NEULASTA (pegfilgrastim)

Drug overview for NEULASTA (pegfilgrastim):

Generic name: PEGFILGRASTIM (PEG-fil-GRA-stim)
Drug class: Leukocyte Stimulating Factors
Therapeutic class: Hematological Agents

Pegfilgrastim, a covalent conjugate of filgrastim and monomethoxypolyethylene glycol, is a biosynthetic hematopoietic agent that principally affects the proliferation and differentiation of neutrophils within the bone marrow. Pegfilgrastim-jmdb, pegfilgrastim-pbbk, pegfilgrastim-apgf, pegfilgrastim-fpgk, pegfilgrastim-cbqv, and pegfilgrastim-bmez are biosimilar to pegfilgrastim (Neulasta(R)). The US Food and Drug Administration (FDA) defines a biosimilar as a biological that is highly similar to an FDA-licensed reference biological with the exception of minor differences in clinically inactive components and for which there are no clinically meaningful differences in safety, purity, or potency.

The claim of biosimilarity is based on a totality-of-evidence approach, which includes consideration of data from analytical, animal, and clinical studies (e.g., human pharmacokinetic and pharmacodynamic studies, clinical immunogenicity assessment, additional comparative clinical studies). Therefore, biosimilarity of 2 drugs may be established even when there are formulation or minor structural differences or minor differences in rates of adverse effects between the drugs as long as these differences are not clinically meaningful. Biosimilars are approved through an abbreviated licensure pathway that establishes biosimilarity between the proposed biological and the reference biological but does not independently establish safety and effectiveness of the proposed biological.

In order to be considered an interchangeable biosimilar, a biological product must meet additional requirements beyond demonstrating biosimilarity to its reference product; these requirements include demonstrating that the biological product can be expected to produce the same clinical results as the reference product in any given patient and, for a biological product that is administered more than once to an individual, the risk in terms of safety or diminished efficacy of alternating or switching between use of the biological product and the reference product is no greater than the risk of using the reference product without such alternation or switch. Biosimilar products that are interchangeable can be substituted for the reference product without the intervention of the healthcare provider who prescribed the reference product. None of the available pegfilgrastim biosimilars have interchangeable data at this time. In this monograph, unless otherwise stated, the term ''pegfilgrastim products'' refers to pegfilgastrim (the reference drug) and its biosimilars (pegfilgrastim-jmdb, pegfilgrastim-pbbk, pegfilgrastim-apgf, pegfilgrastim-fpgk, pegfilgrastim-cbqv, and pegfilgrastim-bmez).

Several pegfilgrastim biosimilars are available and biosimilarity of these products has been demonstrated for the ability to decrease infection occurrence in patients with non-myeloid malignancies who are administered myelosuppressive chemotherapeutic agents associated with a clinically significant incidence of febrile neutropenia. Biosimilarity of all availablepegfilgrastim products has not been demonstrated for use in patients with acute exposure to myelosuppressive doses of radiation; only the reference pegfilgrastim (Neulasta(R)) and the biosimilar (pegfilgrastim-cbqv) are currently indicated for this use. Pegfilgrastim products are not indicated for use in the mobilization of peripheral blood progenitor cells for hematopoietic stem cell transplantation.

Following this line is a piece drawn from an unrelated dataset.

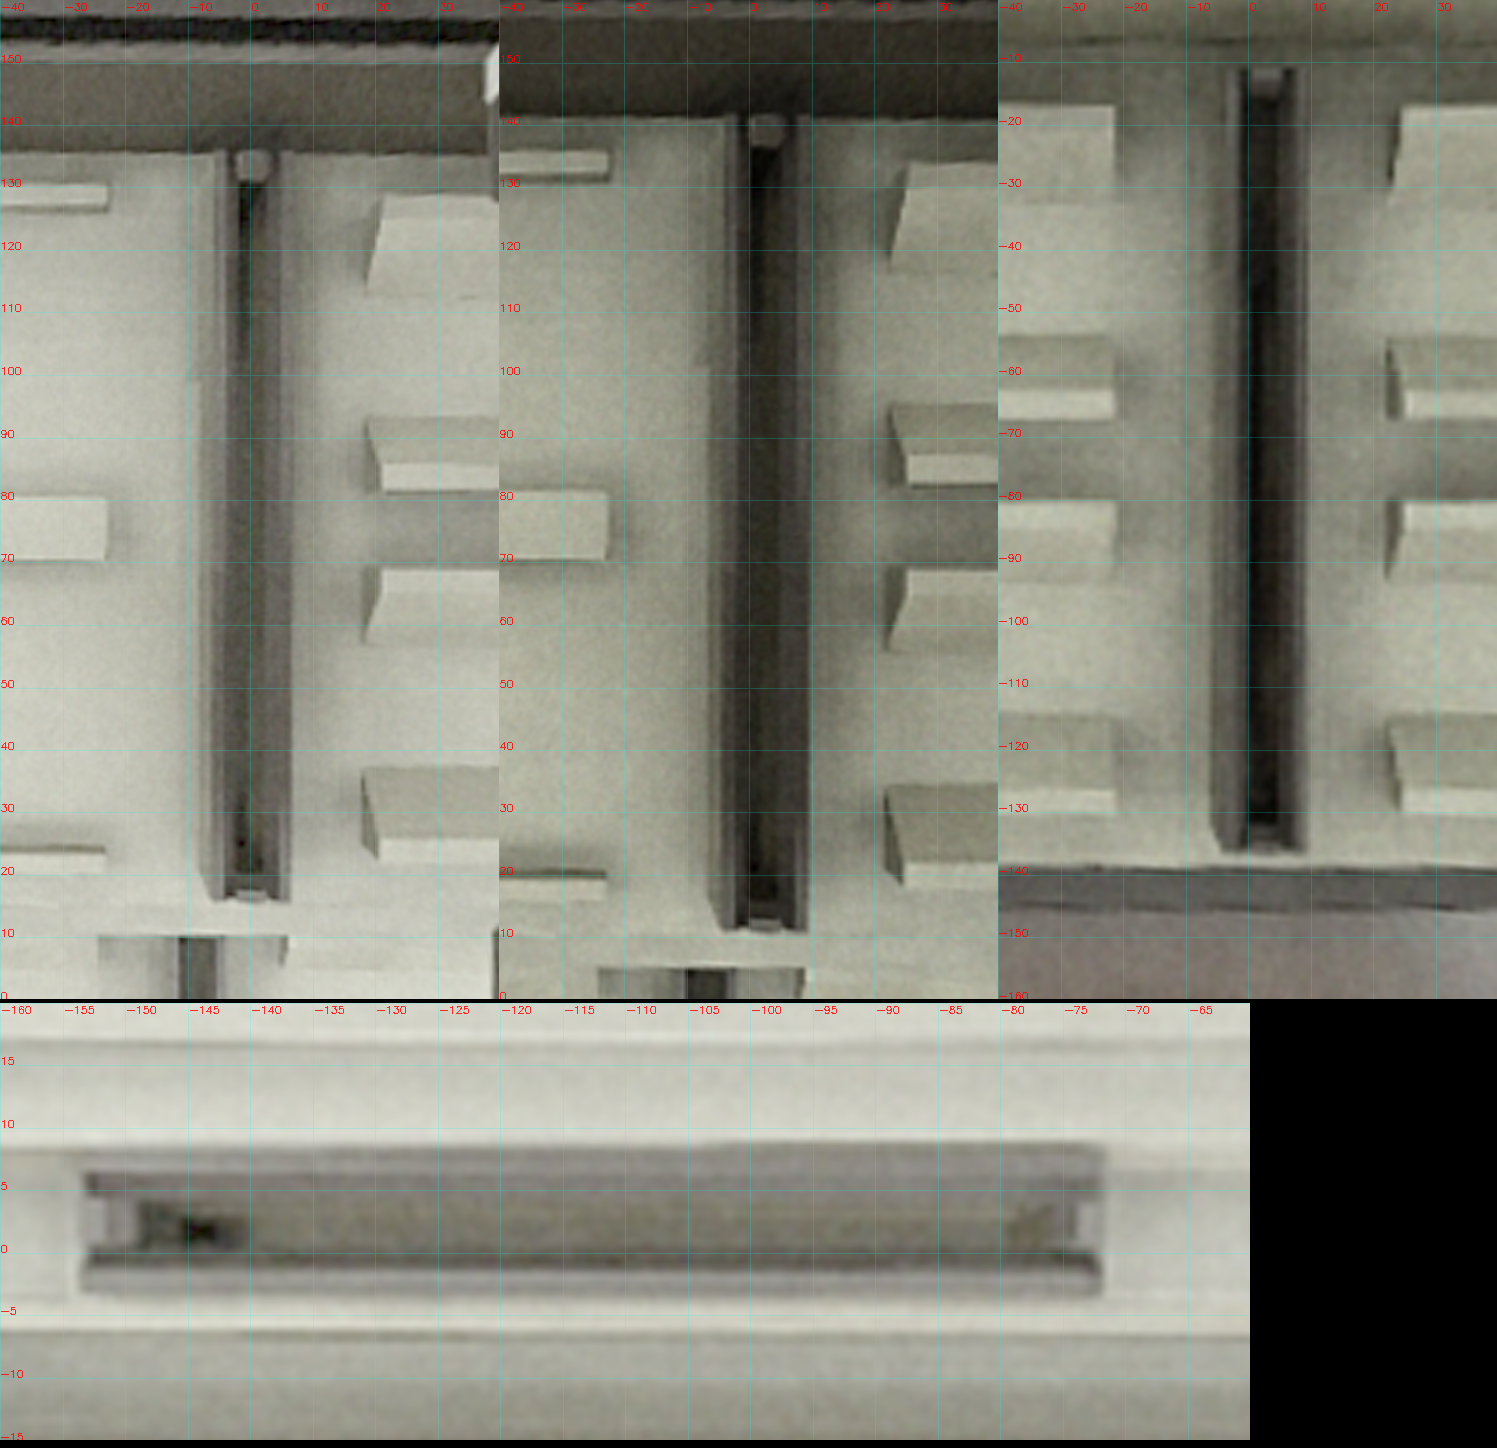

Clinical practice guidelines on the use of myeloid growth factors, such as pegfilgrastim, have been published. These guidelines focus on recommendations related to the use of these agents in reducing the risk of febrile neutropenia in patients at increased risk for associated complications. The American Society of Clinical Oncology (ASCO) guidelinespecifically states that pegfilgrastim and biosimilars (as they become available) can be used for the prevention of treatment-related febrile neutropenia and that the choice of agent depends on convenience, costs, and clinical situation.